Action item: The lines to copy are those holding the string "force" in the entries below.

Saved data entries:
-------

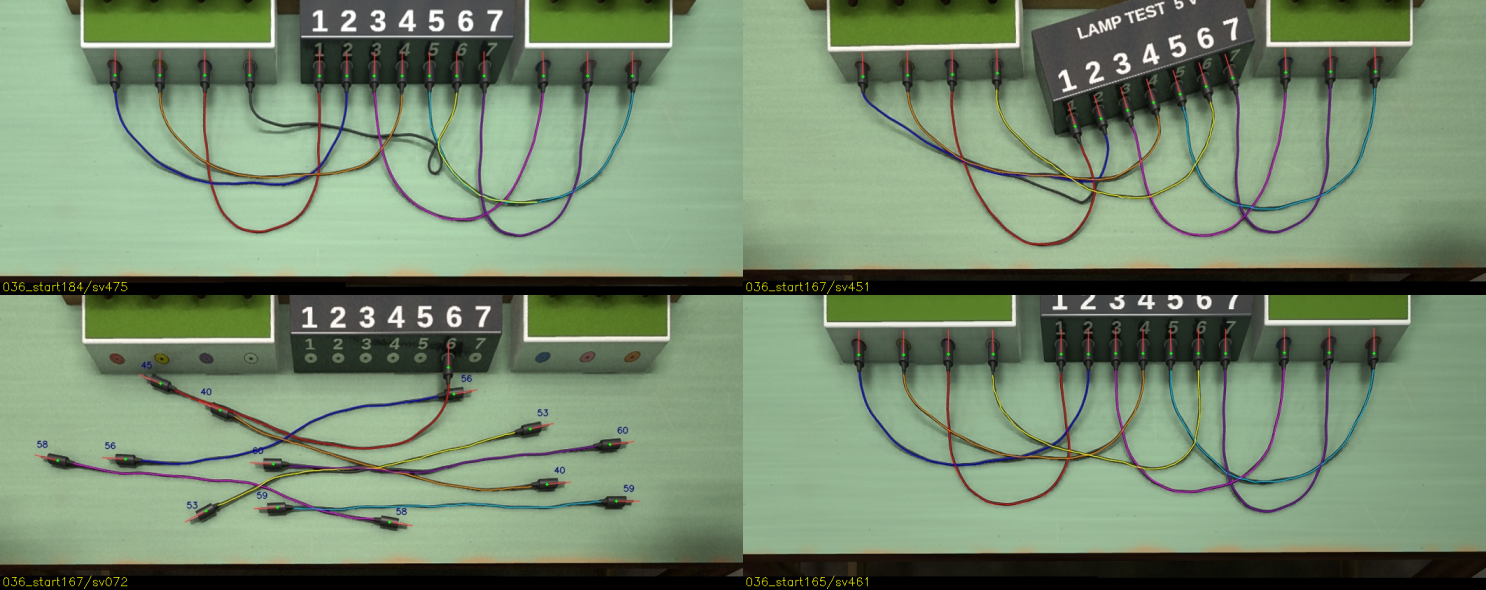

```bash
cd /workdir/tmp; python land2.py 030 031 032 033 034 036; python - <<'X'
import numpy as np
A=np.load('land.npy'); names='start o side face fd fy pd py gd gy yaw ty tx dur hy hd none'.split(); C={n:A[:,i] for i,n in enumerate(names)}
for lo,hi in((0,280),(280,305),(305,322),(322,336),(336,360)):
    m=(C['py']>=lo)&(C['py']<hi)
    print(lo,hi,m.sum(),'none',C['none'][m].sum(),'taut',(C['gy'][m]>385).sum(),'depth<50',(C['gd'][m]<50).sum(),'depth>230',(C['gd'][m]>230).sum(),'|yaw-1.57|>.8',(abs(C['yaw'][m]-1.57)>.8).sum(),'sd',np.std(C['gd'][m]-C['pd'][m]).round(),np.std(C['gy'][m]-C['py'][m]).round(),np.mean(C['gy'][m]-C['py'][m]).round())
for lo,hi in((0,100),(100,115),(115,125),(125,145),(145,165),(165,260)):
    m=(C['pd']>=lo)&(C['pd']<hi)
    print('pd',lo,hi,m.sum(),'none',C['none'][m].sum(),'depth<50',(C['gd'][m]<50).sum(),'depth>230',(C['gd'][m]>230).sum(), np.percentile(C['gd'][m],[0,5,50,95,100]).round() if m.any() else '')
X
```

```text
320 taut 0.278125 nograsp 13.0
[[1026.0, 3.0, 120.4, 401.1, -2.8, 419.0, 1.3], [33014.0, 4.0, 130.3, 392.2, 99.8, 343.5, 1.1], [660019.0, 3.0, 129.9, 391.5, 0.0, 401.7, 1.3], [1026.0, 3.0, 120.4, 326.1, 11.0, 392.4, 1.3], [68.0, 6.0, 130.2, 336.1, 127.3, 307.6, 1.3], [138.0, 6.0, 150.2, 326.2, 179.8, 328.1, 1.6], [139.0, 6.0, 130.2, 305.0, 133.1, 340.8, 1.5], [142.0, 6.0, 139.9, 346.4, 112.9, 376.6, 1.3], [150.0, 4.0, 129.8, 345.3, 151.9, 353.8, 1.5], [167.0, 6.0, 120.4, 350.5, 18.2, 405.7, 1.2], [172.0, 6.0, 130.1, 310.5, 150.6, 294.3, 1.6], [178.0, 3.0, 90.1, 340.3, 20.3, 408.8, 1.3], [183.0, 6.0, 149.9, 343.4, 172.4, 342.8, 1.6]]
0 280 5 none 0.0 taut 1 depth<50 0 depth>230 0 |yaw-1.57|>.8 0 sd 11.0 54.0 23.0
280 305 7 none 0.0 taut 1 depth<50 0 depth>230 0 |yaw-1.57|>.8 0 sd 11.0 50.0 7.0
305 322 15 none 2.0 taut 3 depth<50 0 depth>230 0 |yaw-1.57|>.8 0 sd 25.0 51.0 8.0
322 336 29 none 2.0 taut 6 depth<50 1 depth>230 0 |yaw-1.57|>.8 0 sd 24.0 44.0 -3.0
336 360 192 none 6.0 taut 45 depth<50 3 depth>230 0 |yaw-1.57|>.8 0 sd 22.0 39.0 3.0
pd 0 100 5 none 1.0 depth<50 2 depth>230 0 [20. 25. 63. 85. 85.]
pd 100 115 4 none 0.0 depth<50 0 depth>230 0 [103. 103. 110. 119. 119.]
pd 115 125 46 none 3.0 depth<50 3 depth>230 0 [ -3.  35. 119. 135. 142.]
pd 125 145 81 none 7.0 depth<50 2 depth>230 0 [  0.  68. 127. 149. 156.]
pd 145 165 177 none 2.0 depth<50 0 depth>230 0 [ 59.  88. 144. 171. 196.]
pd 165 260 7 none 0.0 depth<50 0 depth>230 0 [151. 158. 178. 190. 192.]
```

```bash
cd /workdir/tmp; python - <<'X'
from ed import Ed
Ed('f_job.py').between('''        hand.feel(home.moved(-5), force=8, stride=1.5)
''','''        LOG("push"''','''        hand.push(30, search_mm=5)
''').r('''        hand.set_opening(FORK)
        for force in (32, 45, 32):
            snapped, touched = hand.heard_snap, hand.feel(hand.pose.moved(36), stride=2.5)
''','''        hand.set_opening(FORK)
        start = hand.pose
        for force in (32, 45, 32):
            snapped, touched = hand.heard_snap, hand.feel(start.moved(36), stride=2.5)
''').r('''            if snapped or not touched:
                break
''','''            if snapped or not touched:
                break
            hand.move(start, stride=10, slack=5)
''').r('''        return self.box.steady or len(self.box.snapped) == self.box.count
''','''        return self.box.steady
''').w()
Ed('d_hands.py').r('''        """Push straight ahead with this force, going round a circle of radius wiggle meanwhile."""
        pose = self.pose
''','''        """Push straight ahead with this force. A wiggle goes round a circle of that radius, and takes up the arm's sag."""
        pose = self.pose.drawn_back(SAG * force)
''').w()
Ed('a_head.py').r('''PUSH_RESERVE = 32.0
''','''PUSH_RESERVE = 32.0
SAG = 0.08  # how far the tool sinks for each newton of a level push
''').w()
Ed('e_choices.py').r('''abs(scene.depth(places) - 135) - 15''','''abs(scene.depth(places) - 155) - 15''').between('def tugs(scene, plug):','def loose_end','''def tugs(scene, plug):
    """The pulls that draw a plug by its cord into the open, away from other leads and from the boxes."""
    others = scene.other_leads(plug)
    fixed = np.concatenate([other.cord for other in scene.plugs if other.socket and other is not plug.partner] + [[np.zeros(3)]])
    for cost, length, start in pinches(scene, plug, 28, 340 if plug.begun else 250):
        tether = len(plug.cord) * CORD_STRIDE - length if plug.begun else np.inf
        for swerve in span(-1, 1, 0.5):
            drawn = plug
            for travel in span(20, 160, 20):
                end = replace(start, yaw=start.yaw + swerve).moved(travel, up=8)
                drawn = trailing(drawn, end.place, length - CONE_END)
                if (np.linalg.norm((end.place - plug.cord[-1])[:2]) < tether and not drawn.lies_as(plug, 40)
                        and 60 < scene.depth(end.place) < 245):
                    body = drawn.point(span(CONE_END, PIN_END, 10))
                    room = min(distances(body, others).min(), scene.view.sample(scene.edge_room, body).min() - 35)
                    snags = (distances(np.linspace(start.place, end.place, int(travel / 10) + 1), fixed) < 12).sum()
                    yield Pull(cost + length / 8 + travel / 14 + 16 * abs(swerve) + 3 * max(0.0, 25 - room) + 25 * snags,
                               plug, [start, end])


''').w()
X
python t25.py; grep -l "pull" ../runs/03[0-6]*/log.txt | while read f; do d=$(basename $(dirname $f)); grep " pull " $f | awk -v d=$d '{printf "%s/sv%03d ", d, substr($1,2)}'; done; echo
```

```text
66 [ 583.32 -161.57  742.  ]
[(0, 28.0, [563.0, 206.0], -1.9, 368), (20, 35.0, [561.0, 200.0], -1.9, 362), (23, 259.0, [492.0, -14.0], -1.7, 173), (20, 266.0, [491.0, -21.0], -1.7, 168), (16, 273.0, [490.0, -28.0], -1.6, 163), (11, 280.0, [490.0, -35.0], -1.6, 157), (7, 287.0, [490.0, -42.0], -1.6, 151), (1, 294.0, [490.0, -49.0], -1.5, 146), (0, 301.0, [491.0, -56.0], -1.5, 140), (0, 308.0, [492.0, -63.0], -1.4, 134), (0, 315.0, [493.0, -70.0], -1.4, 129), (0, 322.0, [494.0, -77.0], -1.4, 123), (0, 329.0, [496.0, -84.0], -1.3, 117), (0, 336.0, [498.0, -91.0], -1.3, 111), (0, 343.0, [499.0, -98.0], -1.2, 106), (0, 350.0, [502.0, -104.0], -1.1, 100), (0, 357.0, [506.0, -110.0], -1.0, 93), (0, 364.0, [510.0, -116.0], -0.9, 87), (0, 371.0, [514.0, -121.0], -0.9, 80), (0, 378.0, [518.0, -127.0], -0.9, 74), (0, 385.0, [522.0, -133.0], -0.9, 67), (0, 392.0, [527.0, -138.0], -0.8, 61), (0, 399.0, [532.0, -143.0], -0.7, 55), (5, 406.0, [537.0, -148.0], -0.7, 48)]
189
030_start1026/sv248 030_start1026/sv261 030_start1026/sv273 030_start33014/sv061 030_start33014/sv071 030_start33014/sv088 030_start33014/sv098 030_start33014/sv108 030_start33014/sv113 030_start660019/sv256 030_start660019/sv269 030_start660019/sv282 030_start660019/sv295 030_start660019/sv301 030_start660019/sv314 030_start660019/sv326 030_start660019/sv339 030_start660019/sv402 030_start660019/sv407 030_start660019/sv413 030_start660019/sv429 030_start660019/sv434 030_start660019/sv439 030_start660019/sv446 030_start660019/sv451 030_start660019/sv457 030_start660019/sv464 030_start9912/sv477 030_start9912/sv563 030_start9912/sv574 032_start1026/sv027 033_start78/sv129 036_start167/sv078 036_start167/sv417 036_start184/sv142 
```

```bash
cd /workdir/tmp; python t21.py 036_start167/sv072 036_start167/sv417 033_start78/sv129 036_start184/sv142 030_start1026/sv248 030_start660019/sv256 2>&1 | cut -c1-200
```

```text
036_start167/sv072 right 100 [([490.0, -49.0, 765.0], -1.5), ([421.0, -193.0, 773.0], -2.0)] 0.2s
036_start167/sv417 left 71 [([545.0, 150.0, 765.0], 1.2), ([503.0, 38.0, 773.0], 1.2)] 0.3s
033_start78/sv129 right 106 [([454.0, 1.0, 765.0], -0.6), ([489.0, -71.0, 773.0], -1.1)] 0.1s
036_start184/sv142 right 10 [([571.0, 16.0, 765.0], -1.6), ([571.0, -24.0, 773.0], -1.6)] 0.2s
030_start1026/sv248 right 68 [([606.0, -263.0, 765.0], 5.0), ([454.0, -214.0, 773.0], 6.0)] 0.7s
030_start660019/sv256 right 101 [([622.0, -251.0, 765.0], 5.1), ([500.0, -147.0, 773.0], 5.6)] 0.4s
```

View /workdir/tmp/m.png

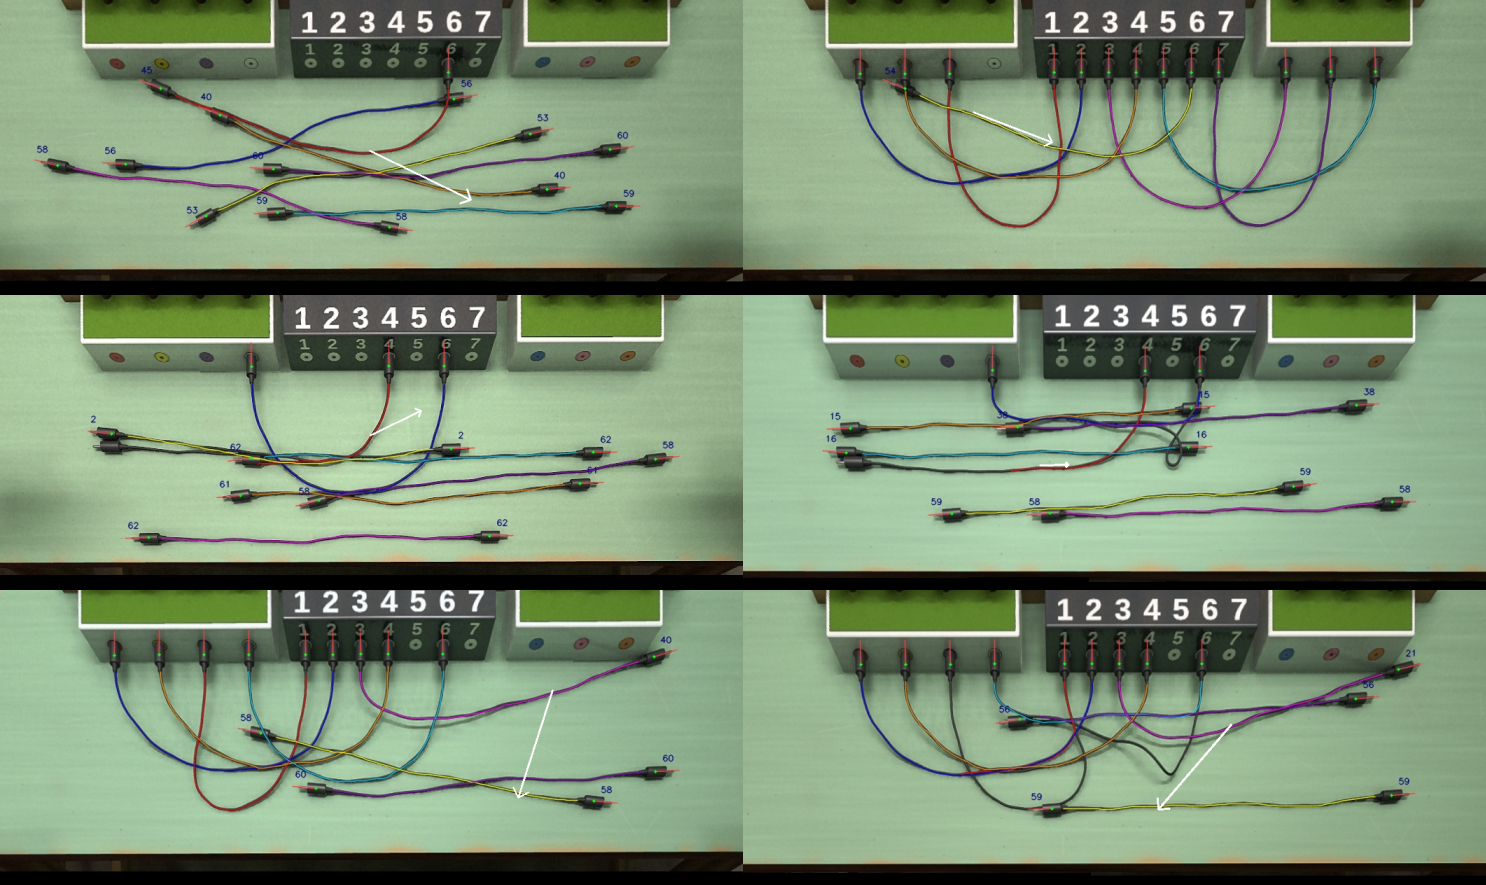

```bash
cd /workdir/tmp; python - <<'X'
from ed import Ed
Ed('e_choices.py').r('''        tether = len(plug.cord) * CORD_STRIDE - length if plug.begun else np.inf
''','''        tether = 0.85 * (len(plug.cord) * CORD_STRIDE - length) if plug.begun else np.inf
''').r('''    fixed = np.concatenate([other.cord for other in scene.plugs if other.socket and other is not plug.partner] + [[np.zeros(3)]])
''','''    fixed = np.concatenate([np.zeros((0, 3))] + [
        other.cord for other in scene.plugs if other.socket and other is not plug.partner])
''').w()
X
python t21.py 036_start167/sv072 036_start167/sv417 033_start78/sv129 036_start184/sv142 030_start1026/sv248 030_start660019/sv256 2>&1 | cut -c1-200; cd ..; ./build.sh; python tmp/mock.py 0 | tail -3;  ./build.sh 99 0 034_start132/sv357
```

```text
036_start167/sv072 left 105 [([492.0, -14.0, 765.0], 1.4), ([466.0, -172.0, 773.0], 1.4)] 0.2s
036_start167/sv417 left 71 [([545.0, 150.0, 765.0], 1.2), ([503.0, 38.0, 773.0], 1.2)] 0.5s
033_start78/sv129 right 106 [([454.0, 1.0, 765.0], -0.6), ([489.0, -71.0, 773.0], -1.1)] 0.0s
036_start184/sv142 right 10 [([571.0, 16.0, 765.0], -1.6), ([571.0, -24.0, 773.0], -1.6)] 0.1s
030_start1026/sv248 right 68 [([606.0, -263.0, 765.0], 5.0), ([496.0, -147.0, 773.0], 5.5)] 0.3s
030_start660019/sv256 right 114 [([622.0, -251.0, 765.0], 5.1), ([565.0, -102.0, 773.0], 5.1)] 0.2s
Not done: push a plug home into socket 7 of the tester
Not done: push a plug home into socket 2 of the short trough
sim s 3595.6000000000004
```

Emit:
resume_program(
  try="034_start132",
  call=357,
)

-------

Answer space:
Ed('f_job.py').between('''        hand.feel(home.moved(-5), force=8, stride=1.5)
        for force in (32, 45, 32):
        for force in (32, 45, 32):
Ed('d_hands.py').r('''        """Push straight ahead with this force, going round a circle of radius wiggle meanwhile."""
''','''        """Push straight ahead with this force. A wiggle goes round a circle of that radius, and takes up the arm's sag."""
        pose = self.pose.drawn_back(SAG * force)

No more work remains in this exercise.